AI’s potential is undeniable, but the hidden security costs at the inference layer are a major concern for enterprises. Attacks targeting AI’s operational side are increasing budgets, risking compliance, and eroding customer trust, all of which impact the ROI and TCO of AI deployments.
Enterprises are excited about the insights and efficiency gains AI can offer. However, as they implement their AI models, they are realizing the challenges at the inference stage. This critical phase translates AI investment into real-time business value but is under attack, leading to unexpected TCO increases.
Security executives and CFOs are facing the consequences of defending AI systems against new attacks. Adversaries target the inference stage where AI is most valuable to businesses, resulting in high breach containment costs, compliance challenges, and trust issues. Without controlling costs at the inference stage, AI projects become unpredictable budget-wise.
AI inference is becoming a significant risk, according to technology leaders.

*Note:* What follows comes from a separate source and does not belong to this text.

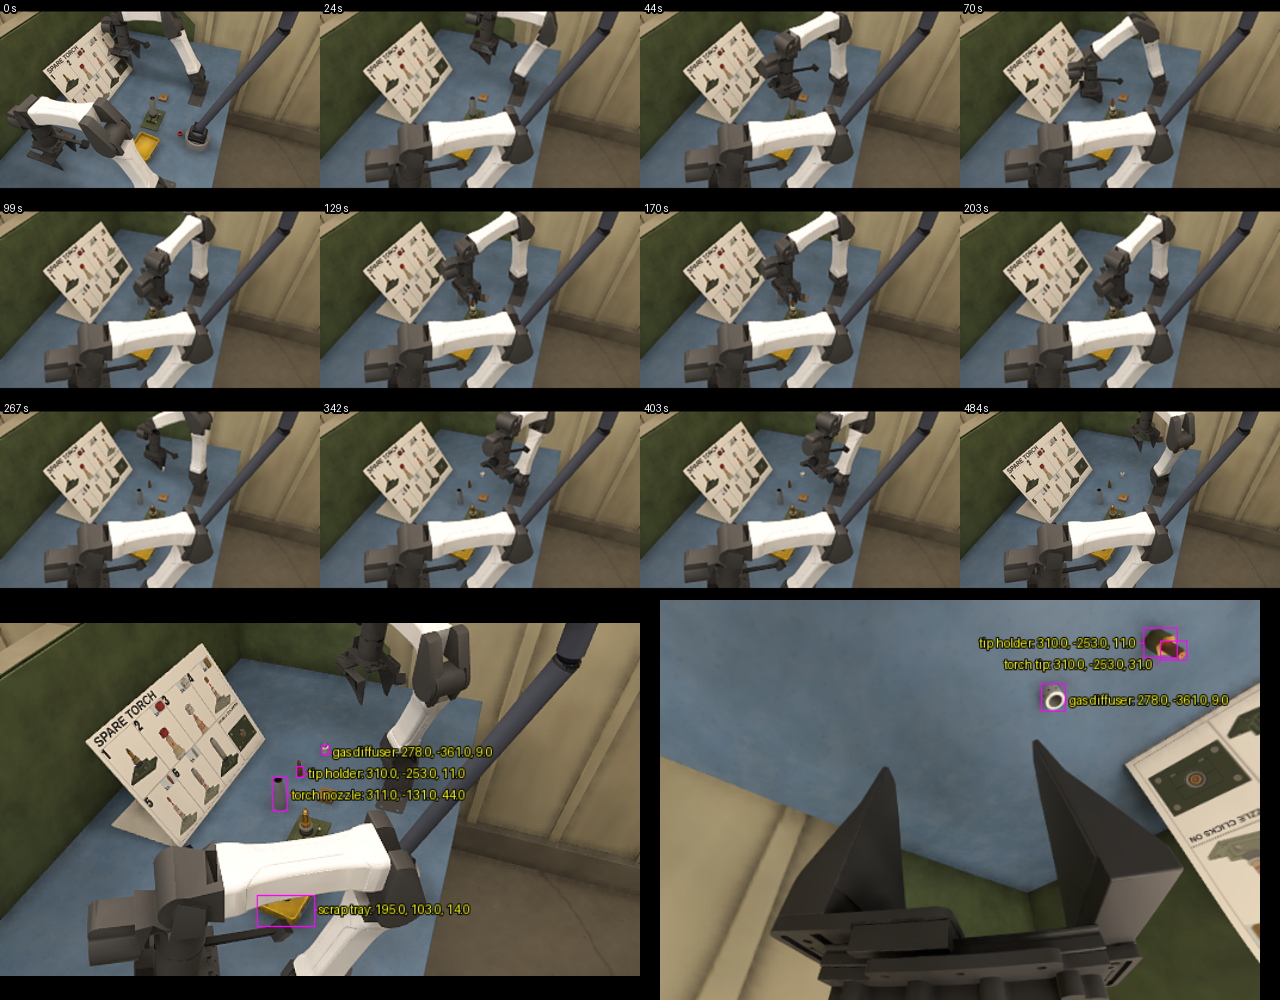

Organizations often overlook securing the inference stage, leading to underestimated costs for monitoring systems, threat analysis, and patching mechanisms. Deploying third-party models without proper evaluation against specific threats and compliance needs can result in harmful outputs that damage brand trust.
Various threats, such as prompt injection, training data poisoning, and model theft, are actively targeting AI models. Adversaries exploit foundational security failures like leaked credentials to compromise AI systems. Implementing robust security measures and a zero-trust framework is crucial to protect AI environments from attacks.

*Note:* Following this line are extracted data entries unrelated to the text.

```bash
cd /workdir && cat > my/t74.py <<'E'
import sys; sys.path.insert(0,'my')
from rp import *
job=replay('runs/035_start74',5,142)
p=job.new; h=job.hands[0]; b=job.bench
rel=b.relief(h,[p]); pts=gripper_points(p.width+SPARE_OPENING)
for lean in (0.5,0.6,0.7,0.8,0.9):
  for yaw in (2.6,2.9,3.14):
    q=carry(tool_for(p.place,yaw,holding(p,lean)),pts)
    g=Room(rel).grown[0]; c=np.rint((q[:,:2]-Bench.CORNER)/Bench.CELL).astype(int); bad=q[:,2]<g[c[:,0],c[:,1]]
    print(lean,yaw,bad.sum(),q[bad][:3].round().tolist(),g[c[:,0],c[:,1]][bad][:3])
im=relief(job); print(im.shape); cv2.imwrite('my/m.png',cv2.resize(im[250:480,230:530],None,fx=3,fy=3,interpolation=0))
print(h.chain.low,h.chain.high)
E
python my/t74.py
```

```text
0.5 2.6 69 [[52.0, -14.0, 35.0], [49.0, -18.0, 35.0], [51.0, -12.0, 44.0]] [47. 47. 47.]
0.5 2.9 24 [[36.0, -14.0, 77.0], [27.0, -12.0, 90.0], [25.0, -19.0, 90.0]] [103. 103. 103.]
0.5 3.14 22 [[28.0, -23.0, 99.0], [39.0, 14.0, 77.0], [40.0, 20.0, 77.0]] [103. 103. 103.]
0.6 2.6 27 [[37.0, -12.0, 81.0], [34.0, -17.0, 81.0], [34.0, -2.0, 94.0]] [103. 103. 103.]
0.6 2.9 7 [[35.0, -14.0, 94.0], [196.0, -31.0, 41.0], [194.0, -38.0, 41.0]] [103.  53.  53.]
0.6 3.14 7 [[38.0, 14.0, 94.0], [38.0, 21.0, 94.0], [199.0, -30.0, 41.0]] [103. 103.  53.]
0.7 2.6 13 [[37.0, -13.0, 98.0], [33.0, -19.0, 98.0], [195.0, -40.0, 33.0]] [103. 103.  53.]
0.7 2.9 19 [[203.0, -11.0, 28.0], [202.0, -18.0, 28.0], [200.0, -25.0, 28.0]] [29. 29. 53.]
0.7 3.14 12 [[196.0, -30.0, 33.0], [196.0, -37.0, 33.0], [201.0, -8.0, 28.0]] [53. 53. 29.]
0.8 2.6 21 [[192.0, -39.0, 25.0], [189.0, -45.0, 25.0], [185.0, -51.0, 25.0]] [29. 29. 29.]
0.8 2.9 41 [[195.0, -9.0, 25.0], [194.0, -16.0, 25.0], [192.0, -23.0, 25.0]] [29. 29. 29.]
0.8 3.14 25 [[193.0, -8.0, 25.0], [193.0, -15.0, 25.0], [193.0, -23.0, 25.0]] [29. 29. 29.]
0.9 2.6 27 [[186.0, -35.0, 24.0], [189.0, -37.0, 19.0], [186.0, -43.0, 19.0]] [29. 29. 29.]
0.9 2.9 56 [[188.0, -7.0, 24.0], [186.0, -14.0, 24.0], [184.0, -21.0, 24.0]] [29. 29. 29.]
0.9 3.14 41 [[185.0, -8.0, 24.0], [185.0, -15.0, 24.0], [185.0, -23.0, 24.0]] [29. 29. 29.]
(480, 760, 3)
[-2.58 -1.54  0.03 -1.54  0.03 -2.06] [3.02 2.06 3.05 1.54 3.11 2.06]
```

To protect AI ROI, collaboration between CISOs and CFOs is essential. Budgeting for inference security from the start, implementing runtime monitoring, and adopting a zero-trust framework are crucial strategies. A CFO-grade ROI protection model should link security spending to TCO reduction, run cost-avoidance simulations, and quantify financial risks to justify security investments.
In conclusion, safeguarding AI investments requires a strategic approach that quantifies ROI protection, brand trust preservation, and regulatory stability. Strategic security investments at the infrastructure layer must be justified with financial metrics to ensure AI’s financial sustainability. Collaboration between CISOs and CIOs is key to effectively safeguarding modern businesses and managing the true cost of AI.